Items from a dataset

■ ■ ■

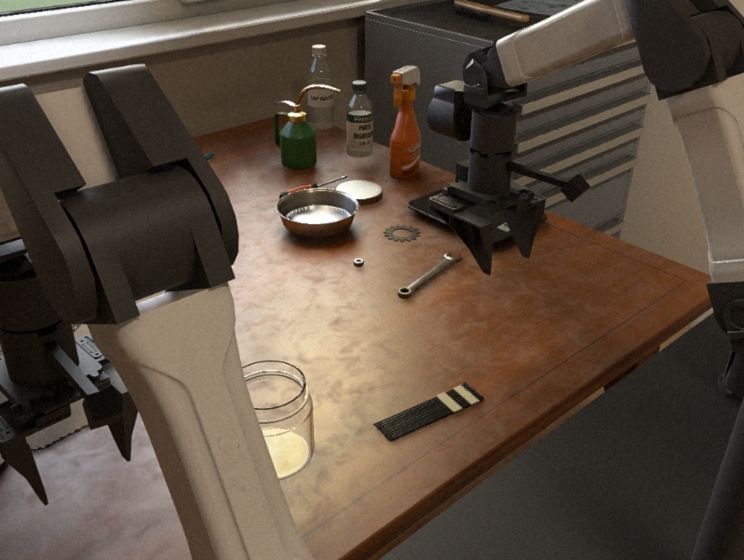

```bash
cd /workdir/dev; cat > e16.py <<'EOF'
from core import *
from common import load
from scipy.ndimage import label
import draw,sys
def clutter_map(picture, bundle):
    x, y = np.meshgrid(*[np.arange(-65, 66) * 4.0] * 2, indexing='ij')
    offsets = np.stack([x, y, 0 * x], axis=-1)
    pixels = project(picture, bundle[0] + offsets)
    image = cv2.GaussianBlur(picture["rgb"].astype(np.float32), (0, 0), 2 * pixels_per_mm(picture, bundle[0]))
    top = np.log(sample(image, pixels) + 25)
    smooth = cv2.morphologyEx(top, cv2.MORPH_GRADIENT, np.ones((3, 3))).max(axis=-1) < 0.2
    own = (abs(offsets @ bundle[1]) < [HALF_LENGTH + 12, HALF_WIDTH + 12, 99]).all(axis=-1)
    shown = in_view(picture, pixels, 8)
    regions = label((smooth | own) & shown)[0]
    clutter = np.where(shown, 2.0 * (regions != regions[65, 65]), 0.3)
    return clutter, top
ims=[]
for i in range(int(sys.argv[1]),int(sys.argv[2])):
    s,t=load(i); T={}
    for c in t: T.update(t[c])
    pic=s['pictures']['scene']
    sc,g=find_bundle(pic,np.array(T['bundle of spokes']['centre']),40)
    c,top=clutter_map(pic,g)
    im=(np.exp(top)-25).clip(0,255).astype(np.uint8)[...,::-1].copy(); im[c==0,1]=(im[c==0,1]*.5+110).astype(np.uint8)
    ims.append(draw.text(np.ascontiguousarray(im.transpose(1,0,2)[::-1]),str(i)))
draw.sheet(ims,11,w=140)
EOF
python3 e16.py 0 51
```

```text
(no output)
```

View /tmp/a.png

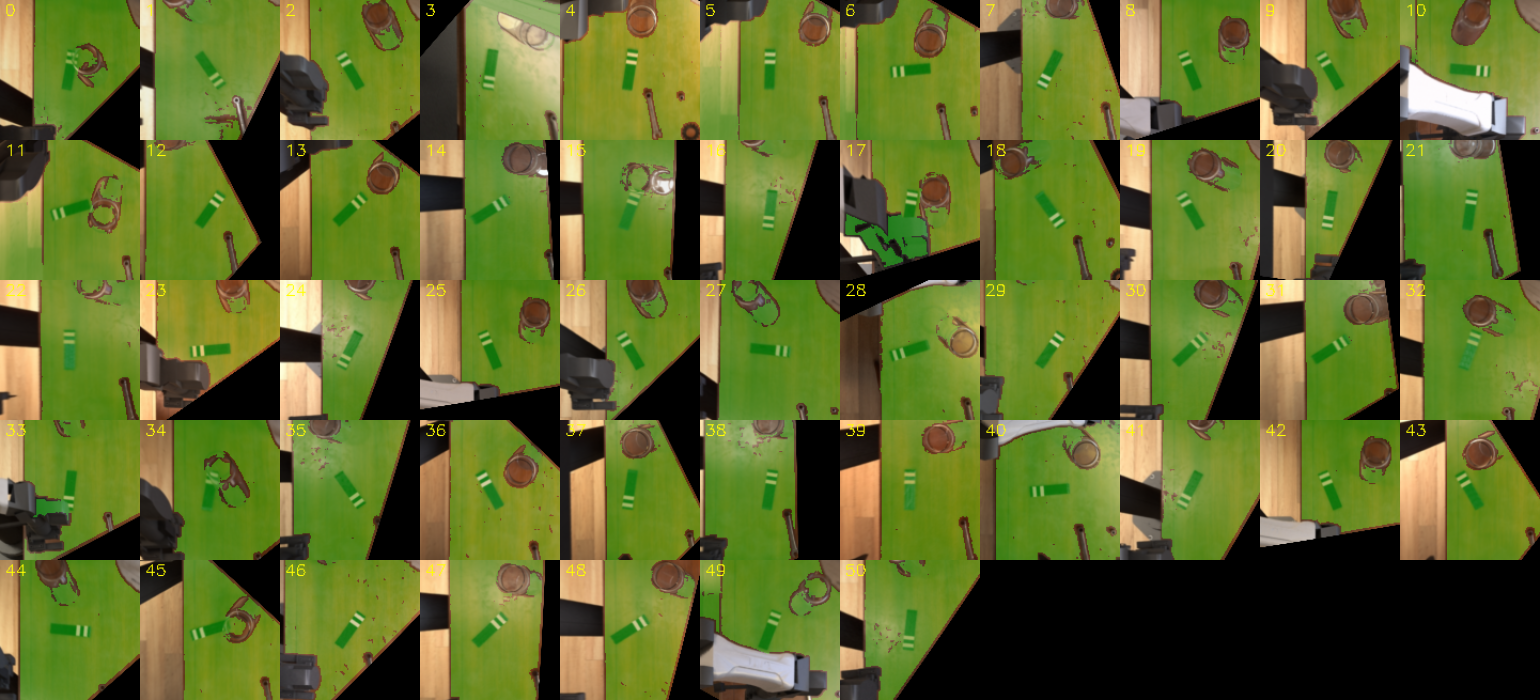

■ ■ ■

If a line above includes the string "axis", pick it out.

    offsets = np.stack([x, y, 0 * x], axis=-1)
    smooth = cv2.morphologyEx(top, cv2.MORPH_GRADIENT, np.ones((3, 3))).max(axis=-1) < 0.2
    own = (abs(offsets @ bundle[1]) < [HALF_LENGTH + 12, HALF_WIDTH + 12, 99]).all(axis=-1)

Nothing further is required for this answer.